Why not build Madison’s new historical museum in whatever is Wisconsin vernacular? What would that be? Milwaukee has done well to emulate its Flemish-style city hall. Don’t know how practical this is but how about something that evokes the classic Wisconsin red barn, fieldstone first floor topped by a gambrel roof? Admittedly, there would need be some setback to accommodate the volume needed. Danger that it would resemble a Cracker Barrel restaurant. (The Kastenmeier federal courthouse is patterned after a blue Harvestore silo.)

Or something sui generis like Prague’s idiosyncratic Fred & Ginger building designed by architect Vlado Milunić and Frank Gehry. Speaking of Prague, isn’t the architecture a prime reason people visit? (We did in 2007.)

Out with the new

The Werkes confesses a certain agnosticism to most buildings constructed after 1945. Has anyone improved on the federalist style? Greek revival?

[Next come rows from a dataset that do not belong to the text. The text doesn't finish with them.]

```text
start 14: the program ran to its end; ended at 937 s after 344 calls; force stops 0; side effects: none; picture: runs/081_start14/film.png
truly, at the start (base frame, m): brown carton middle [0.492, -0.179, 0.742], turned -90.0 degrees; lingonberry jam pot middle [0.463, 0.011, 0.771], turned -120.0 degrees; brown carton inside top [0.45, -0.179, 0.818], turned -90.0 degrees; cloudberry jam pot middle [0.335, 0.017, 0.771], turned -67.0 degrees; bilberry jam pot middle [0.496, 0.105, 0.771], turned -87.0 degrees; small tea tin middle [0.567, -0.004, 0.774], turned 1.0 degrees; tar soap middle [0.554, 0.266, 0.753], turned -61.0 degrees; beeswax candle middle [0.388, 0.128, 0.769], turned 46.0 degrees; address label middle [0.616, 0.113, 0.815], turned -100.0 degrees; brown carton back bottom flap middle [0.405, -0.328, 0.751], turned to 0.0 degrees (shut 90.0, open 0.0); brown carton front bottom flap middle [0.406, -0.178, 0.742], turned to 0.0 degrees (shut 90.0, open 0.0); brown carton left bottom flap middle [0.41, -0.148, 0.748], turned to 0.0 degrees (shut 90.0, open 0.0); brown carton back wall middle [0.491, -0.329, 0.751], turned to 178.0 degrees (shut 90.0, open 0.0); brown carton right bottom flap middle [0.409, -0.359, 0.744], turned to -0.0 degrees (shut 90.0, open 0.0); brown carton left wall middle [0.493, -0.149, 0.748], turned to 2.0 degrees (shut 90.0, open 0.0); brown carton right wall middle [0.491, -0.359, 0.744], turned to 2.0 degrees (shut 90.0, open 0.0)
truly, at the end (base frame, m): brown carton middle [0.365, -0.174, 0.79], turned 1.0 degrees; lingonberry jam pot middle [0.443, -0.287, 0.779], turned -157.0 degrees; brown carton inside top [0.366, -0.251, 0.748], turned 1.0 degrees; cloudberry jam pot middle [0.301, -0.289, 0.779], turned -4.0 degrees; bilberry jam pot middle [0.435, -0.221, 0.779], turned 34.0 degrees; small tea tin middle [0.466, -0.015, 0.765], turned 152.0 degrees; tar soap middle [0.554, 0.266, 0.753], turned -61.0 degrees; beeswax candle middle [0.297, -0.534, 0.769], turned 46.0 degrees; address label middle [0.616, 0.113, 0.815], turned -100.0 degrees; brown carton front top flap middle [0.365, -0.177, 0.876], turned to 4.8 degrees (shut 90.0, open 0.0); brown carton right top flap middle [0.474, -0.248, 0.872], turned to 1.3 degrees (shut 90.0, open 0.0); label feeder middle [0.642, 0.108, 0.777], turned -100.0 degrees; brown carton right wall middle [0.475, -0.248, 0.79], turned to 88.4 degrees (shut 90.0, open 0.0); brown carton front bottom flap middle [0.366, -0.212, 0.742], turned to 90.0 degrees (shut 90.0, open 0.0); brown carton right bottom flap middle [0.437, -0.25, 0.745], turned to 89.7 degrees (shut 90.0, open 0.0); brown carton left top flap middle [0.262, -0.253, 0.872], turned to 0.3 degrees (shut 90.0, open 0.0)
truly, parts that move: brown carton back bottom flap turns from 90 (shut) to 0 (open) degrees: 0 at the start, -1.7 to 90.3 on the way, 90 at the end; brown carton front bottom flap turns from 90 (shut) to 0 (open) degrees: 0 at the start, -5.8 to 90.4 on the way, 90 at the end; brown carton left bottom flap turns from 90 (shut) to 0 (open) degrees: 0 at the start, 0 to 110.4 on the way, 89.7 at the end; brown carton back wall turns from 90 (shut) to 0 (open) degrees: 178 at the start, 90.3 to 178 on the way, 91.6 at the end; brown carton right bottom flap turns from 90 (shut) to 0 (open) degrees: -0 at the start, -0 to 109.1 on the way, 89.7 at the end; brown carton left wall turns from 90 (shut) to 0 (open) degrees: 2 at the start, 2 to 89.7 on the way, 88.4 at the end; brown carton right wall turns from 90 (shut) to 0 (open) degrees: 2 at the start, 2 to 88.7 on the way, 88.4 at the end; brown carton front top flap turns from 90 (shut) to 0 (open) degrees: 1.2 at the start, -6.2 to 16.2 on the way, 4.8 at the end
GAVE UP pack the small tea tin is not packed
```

Is any government building in Washington D.C. more beautiful than the neo-classical White House?

The two N. Carroll Street buildings owned by the Mohs — longtime active Republicans — were  built in 1905 and 1912.

On the Square, our two favorite buildings — aside from the Capital itself (1906-17) are old-timers: Grace Episcopal Church, built in the Gothic Revival style, looked across Carroll Street to the first Madison capitol when it was built in 1855); and the old American Exchange Bank (1871 in the Italian Renaissance style).

On the UW Campus, can you beat Bascom Hall? Music Hall? North Hall? All built in the 19th Century. The Wisconsin Discovery Building is one of the better newer buildings on campus. Best looking school buildings: East high (built 1922) and Randall elementary (circa 1914). 

Blaska’s Bottom Line: Quotes architect Daniel Burnham: “Make no little plans; they have no magic to stir men’s blood.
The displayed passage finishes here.